Sasidharan Pillai Sabitha, Robilliard Renee, Fredette Meghan E, Serrano-Gonzalez Monica, Scully Kevin J
Division of Pediatric Endocrinology, Hasbro Children's Hospital, Providence, USA.
Department of Pediatrics, The Warren Alpert Medical School of Brown University, Providence, USA.
J Pediatr Endocrinol Metab. 2023 Oct 5;36(11):1109-1113. doi: 10.1515/jpem-2023-0304. Print 2023 Nov 27.
Hypercalcemia has been reported as an uncommon complication of the ketogenic diet (KD). Here we present a toddler whose hypercalcemia persisted for 2 months after stopping the KD.

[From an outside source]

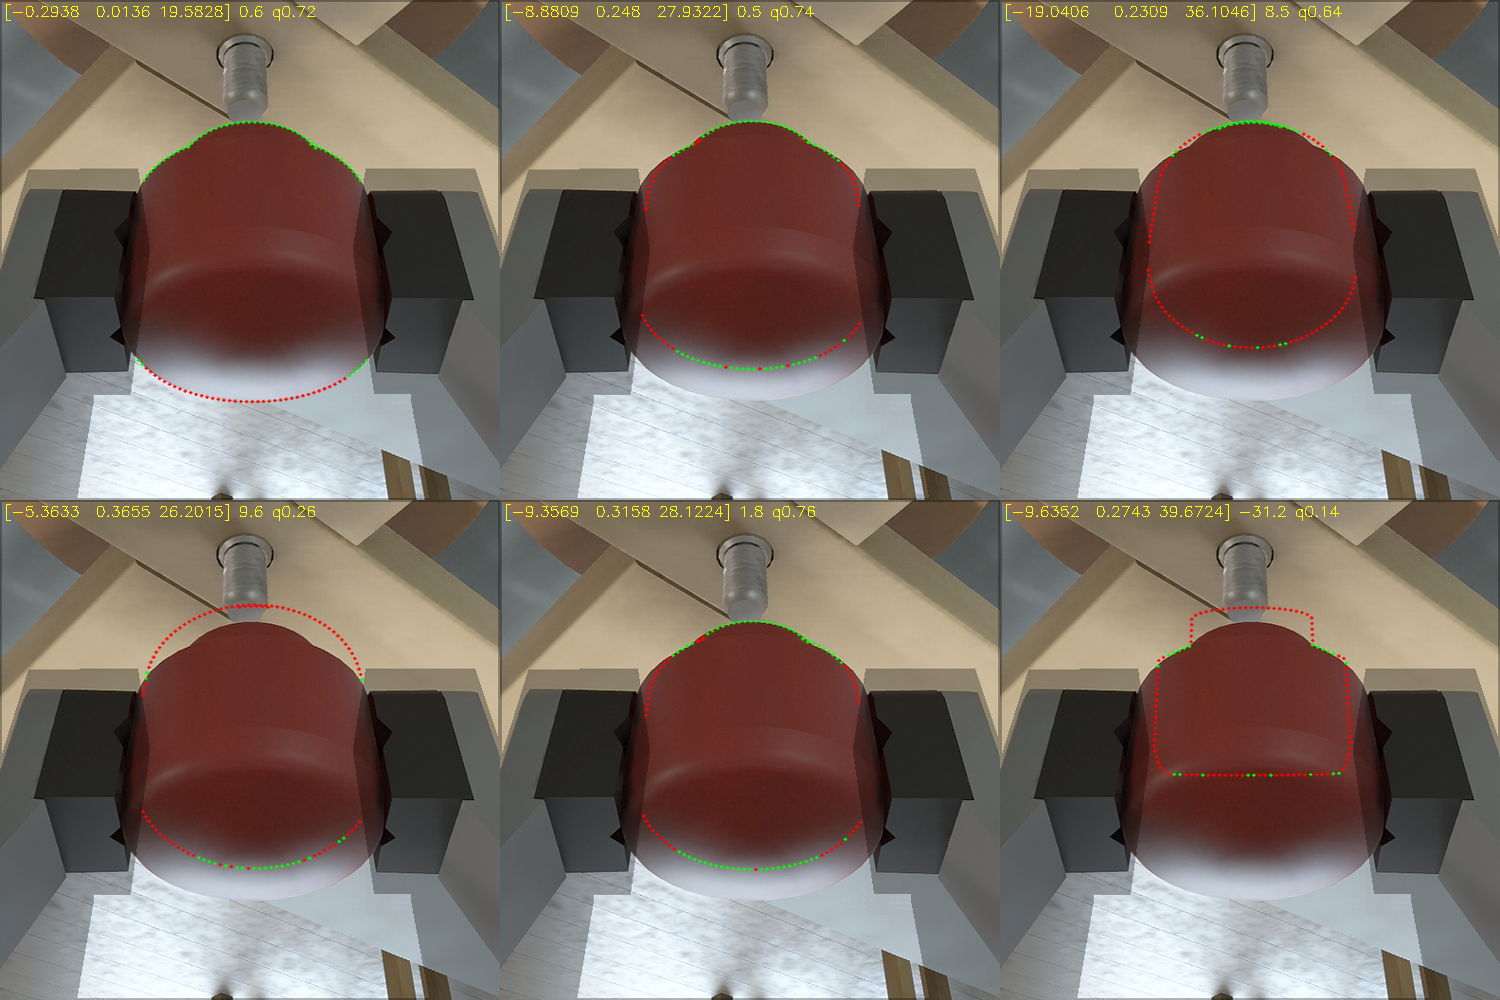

A 2 year 11-month-old child with global developmental delay, infantile spasms, neuromuscular weakness with limited mobility, tracheostomy and ventilator dependence, and oropharyngeal dysphagia with G-tube dependence presented with hypercalcemia in the setting of recurrent vomiting. At presentation, the patient was adherent to a KD and taking topiramate since infancy for intractable seizures. His laboratory parameters at presentation showed hypercalcemia (11.9 mg/dL), hypercalciuria, acute renal failure, low alkaline phosphatase (76 IU/L [110-302 IU/L]), parathyroid hormone (PTH) <6 pg/mL (18-80 pg/mL), normal thyroid function, cortisol and vitamin D level. The patient's hypercalcemia persisted post-discontinuation of the KD and topiramate. PTH-related protein was mildly elevated at 15.3 pmol/L. Follow-up laboratory and imaging studies ruled out malignancy. He was managed with calcitonin 4 u/kg/dose Q12H × 1 day and 8 u/kg/dose Q8H × 1 day, hydration and low-calcium formula. Post-discontinuation of the KD, normalization of alkaline phosphatase levels preceded the normalization of calcium on day 55 and PTH on day 85.
Hypercalcemia may persist for an extended period after weaning from a KD; lab parameters may mimic that of hypophosphatasia as previously described in the literature. Normalization of alkaline phosphatase, a marker of bone turnover, indicates recovery from the adynamic state induced by the KD and typically precedes the normalization of calcium and PTH.
高钙血症已被报道为生酮饮食(KD)的一种罕见并发症。在此,我们报告一名幼儿,其高钙血症在停用KD后持续了2个月。
一名2岁11个月大的儿童,有全面发育迟缓、婴儿痉挛、神经肌肉无力且活动受限、气管切开并依赖呼吸机,以及口咽吞咽困难且依赖胃造瘘管,在反复呕吐的情况下出现高钙血症。就诊时,该患者坚持KD饮食,自婴儿期起因难治性癫痫服用托吡酯。其就诊时的实验室检查参数显示高钙血症(11.9mg/dL)、高钙尿症、急性肾衰竭、碱性磷酸酶水平低(76IU/L[110 - 302IU/L])、甲状旁腺激素(PTH)<6pg/mL(18 - 80pg/mL)、甲状腺功能、皮质醇和维生素D水平正常。停用KD和托吡酯后,患者的高钙血症仍持续。PTH相关蛋白轻度升高至15.3pmol/L。后续的实验室和影像学检查排除了恶性肿瘤。给予降钙素4u/kg/剂量,每12小时一次,共1天,然后8u/kg/剂量,每8小时一次,共1天,同时进行补液和低钙配方饮食治疗。停用KD后,碱性磷酸酶水平在第55天恢复正常,钙水平在第85天恢复正常,PTH水平在第85天恢复正常。
停用KD后,高钙血症可能会持续较长时间;实验室检查参数可能类似于文献中先前描述的低磷酸酯酶症。骨转换标志物碱性磷酸酶的正常化表明从KD诱导的骨动力不足状态中恢复,通常先于钙和PTH的正常化。